L'usine Jabil de Brest, fabricant de matériel électronique, a fermé ses porte le 29 septembre 2015. Les 75 salariés restant ont été licenciés sauf un, Serge Roudaut, délégué syndical Force ouvrière et secrétaire du comité d’entreprise, rapporte Ouest France jeudi

Deux demandes de licenciements rejetées. Serge Roudaut est le seul salarié de son entreprise depuis 15 mois. "Je suis en dispense d’activité. Je suis le seul salarié d’une usine qui n’existe plus ! Je suis payé, je continue à accumuler les congés payés. Mais on ne m’a pas imposé l’obligation d’être présent, donc je reste chez moi. De toute façon, l’usine a été complètement vidée. Il ne reste même plus un balai…" Ce n'est pas faute, de la part de sa direction, d'avoir demandé son licenciement. Mais par deux fois, la demande a été rejetée par l'inspection du travail puis la ministre du Travail pour des vices de procédure.

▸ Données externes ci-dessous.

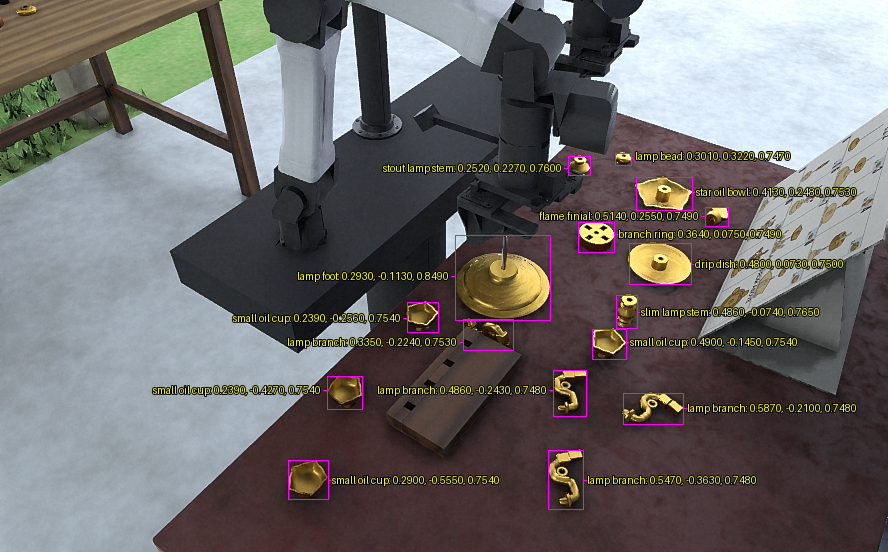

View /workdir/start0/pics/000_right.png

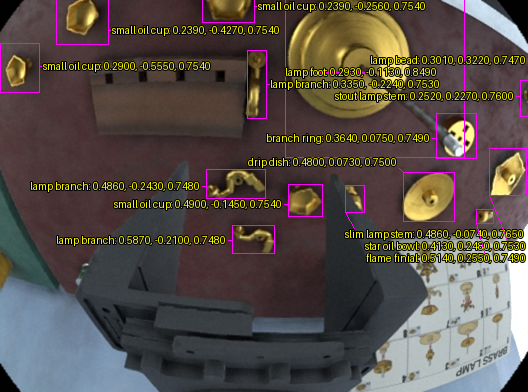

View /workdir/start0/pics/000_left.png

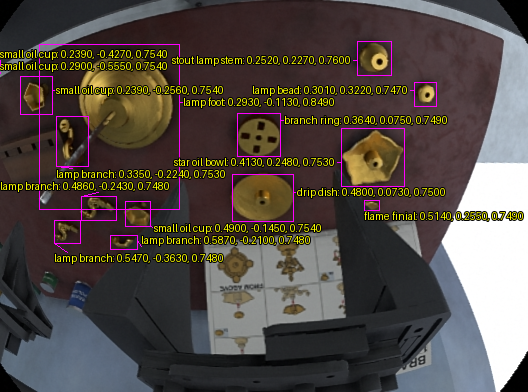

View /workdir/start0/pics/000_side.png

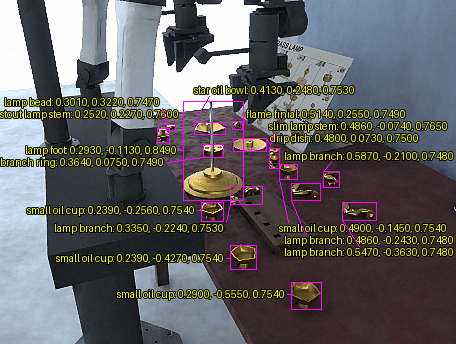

Des situations ubuesques. Pour se voir signifier son troisième licenciement, Serge Roudaut a dû se rendre dans son ancienne usine pour signer l'ordre du jour du comité d'entreprise. "Le PDG est venu en personne de Belgique présider la réunion… où on était deux !", raconte-t-il. Il saura le 31 janvier si cette demande a été validée par l'inspection du travail. 

35 ans de carrière. En attendant, il a déjà prévu la suite. Si le licenciement est accepté, il pourra bénéficier du chômage pendant trois ans ce qui l'emmènera jusqu'à l'âge de la retraite. Quant aux indemnités de la part de son entreprise, il est prêt, là aussi. Son avocate a déjà déposé un recours aux prud'hommes pour "discrimination syndicale" sur son salaire pendant ses 35 ans de carrière. Serge Roudaut espère gagner 635.000 euros de dommages et intérêts. "Mais quoi qu’il arrive, l’année prochaine, la direction m’expédiera ma médaille du travail des 35 ans…", glisse-t-il.